HER2-TTC accumulation to bone and HER2 expression in the intratibial BT-474 mouse model. (A) Trichrome Masson-Goldner staining of BT-474 tumor-bearing tibias collected 14 days after treatment with 500 kBq/kg HER2-TTC at 20× (upper panel, scale bar indicates 200 μm) and 2.5× (lower left panel, scale bar represents 1 mm) magnification and the corresponding alpha camera image (lower right panel). (B) Von Kossa staining of BT-474 tumor-bearing tibias collected 14 days after treatment with 500 kBq/kg HER2-TTC at 20× (upper panel, scale bar represents 200 μm) and 2.5× (lower left panel, scale bar indicates 1 mm) magnification and the corresponding alpha camera image (lower right panel). (C) Incorporated radioactivity relative to tibia weight (cpm/mg) in non-tumor-bearing and BT-474 tumor-bearing tibias upon treatment with 250 or 500 kBq/kg HER2-TTC. Tibias were collected 14, 28, or 42 days (d) after tumor inoculation and measured via gamma counting. (D) A representative image of HER2 expression in a bone tissue sample from a vehicle-treated mouse on day 42 after tumor inoculation (score 3+). (E) HER2 staining analysis of the sample described in panel D using the ImmunoMembrane web application. Red color indicates complete and strong HER2 staining, whereas green color indicates incomplete or weak HER2 staining. (F) HER2 expression scored as 2+/3+ in a bone tissue sample from a HER2-TTC-treated (500 kBq/kg) mouse on day 28 after tumor inoculation (the only sample in which tumor growth was detected on day 28 [n = 3] or 42 [n = 9] after tumor inoculation). (G) HER2 staining analysis of the sample described in panel F using the ImmunoMembrane web application. The scale bar in panel G indicates 100 μm and is representative for panels D–F. HER2 expression in BT-474 tumors was visualized using the SP3 rabbit monoclonal antibody.

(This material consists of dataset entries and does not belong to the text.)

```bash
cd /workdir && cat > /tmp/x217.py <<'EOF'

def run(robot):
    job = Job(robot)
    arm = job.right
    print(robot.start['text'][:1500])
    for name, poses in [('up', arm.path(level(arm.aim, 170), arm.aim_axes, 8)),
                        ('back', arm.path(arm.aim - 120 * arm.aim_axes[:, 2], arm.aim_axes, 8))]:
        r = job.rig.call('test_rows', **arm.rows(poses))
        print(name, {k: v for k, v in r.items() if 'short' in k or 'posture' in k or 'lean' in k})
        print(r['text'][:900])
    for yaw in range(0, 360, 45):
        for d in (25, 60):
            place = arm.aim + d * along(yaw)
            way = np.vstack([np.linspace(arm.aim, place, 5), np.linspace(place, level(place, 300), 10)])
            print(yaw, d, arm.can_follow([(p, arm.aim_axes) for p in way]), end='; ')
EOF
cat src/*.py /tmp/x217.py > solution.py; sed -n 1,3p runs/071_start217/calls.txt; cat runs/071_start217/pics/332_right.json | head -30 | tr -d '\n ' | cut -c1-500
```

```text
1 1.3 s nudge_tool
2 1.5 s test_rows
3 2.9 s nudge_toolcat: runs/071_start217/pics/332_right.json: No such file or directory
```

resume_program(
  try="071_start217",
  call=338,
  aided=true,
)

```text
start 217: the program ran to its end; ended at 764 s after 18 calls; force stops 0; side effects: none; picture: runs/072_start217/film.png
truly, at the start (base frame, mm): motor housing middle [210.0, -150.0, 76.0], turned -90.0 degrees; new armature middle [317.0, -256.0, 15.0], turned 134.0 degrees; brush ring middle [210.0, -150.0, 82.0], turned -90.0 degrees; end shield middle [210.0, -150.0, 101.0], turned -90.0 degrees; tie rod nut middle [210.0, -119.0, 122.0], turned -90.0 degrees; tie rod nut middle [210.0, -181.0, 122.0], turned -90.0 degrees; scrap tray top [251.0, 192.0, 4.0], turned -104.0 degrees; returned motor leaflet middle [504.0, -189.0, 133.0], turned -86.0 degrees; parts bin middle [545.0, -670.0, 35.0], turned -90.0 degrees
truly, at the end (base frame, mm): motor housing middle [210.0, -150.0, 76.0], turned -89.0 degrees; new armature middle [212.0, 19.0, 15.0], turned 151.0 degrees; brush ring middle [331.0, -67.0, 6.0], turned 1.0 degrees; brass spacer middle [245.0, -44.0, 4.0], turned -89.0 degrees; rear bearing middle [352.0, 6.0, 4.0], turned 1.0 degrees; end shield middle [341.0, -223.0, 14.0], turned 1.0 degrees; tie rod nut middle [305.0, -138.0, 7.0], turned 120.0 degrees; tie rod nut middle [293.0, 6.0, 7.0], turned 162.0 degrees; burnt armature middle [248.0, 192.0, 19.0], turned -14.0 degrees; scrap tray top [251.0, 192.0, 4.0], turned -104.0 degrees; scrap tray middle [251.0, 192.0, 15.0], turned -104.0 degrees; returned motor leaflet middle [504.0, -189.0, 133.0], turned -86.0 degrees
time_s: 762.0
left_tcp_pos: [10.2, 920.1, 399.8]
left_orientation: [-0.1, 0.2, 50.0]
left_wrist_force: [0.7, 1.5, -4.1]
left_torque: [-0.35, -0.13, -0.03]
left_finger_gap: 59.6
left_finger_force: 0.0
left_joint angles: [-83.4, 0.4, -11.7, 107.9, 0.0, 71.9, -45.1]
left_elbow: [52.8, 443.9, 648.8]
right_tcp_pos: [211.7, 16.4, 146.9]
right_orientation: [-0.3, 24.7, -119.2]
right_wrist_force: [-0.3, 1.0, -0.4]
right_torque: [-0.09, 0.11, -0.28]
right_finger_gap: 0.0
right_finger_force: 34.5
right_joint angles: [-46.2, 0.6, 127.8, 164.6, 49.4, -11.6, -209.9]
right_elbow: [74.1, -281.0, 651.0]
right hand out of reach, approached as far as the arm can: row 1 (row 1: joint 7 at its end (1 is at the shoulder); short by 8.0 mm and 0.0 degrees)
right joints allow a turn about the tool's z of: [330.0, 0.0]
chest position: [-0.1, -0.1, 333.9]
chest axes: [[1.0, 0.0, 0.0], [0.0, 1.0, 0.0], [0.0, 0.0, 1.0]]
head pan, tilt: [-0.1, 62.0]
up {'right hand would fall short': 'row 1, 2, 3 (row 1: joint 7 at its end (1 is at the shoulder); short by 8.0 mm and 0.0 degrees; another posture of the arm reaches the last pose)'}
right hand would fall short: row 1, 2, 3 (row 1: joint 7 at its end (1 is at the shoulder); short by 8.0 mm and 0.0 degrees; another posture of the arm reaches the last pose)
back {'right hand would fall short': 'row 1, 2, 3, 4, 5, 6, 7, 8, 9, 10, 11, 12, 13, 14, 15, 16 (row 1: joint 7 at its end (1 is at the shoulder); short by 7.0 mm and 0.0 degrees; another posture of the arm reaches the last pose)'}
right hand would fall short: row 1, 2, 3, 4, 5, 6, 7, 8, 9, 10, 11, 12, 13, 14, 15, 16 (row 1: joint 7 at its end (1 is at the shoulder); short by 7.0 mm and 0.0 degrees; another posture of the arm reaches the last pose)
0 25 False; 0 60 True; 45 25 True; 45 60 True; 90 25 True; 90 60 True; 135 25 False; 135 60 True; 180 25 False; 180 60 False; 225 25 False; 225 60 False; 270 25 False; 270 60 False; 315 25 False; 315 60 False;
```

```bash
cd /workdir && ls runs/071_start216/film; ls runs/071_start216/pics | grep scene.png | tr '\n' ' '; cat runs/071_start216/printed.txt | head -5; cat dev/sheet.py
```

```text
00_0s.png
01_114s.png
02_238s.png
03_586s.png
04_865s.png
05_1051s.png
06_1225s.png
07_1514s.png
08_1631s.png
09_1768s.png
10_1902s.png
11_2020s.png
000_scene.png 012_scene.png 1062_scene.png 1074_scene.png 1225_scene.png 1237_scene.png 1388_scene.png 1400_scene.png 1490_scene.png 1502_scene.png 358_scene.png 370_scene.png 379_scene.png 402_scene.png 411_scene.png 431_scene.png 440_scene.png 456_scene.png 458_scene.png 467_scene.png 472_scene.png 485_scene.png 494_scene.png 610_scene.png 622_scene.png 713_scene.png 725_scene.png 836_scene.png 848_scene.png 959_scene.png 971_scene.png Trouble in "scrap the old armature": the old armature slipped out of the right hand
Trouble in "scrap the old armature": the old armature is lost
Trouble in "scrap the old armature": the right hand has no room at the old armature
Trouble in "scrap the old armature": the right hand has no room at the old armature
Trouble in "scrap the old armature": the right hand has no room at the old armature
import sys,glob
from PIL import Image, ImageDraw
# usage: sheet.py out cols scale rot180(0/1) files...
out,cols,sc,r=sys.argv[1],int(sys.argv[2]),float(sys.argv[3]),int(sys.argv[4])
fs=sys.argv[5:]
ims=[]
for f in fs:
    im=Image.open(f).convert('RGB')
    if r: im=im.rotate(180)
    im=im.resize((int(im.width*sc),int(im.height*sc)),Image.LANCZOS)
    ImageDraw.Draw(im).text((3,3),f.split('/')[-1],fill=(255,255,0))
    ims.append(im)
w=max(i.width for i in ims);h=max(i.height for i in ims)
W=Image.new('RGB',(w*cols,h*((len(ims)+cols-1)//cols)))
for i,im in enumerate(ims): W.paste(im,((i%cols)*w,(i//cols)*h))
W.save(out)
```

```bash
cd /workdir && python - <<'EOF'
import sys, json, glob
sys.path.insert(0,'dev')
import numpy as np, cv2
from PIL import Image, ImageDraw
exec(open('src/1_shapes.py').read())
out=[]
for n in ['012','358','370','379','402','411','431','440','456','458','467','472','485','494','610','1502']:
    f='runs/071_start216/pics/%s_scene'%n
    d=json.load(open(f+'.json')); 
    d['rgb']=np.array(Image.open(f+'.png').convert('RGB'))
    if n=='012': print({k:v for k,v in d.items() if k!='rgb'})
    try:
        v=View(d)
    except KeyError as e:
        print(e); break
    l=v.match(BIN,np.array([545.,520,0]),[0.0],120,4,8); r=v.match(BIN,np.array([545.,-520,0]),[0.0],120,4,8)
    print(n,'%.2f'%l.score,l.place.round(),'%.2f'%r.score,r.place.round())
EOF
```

The HER2 status of the tumors was evaluated based on the membrane staining completeness and intensity according to the ASCO CAP 2018 guidelines [46] and analyzed using the ImmunoMembrane web application (https://biii.eu/immunomembrane, accessed on 4 August 2016). Classification/score for HER2 expression: 0/1+ = negative, 2+ = equivocal, 3+ = positive.

Figure 6

HER2 expression in matched primary breast cancer and bone metastasis samples from HER2-positive breast cancer patients. (A) HER2 expression in MDA-MB-231 (score 0), BT-20 (score 1+), MDA-MB-453 (score 2+), and SK-BR-3 (score 3+) breast cancer cells. HER2-positive breast cancer cells were stained as reference. (B) Representative images of HER2 IHC analyses in breast cancer tissue and matching bone metastasis samples from four patients with HER2-positive primary breast cancer. Brown color indicates HER2 expression. A magnification level of 20× was used. The scale bar indicates 50 μm and applies to all images.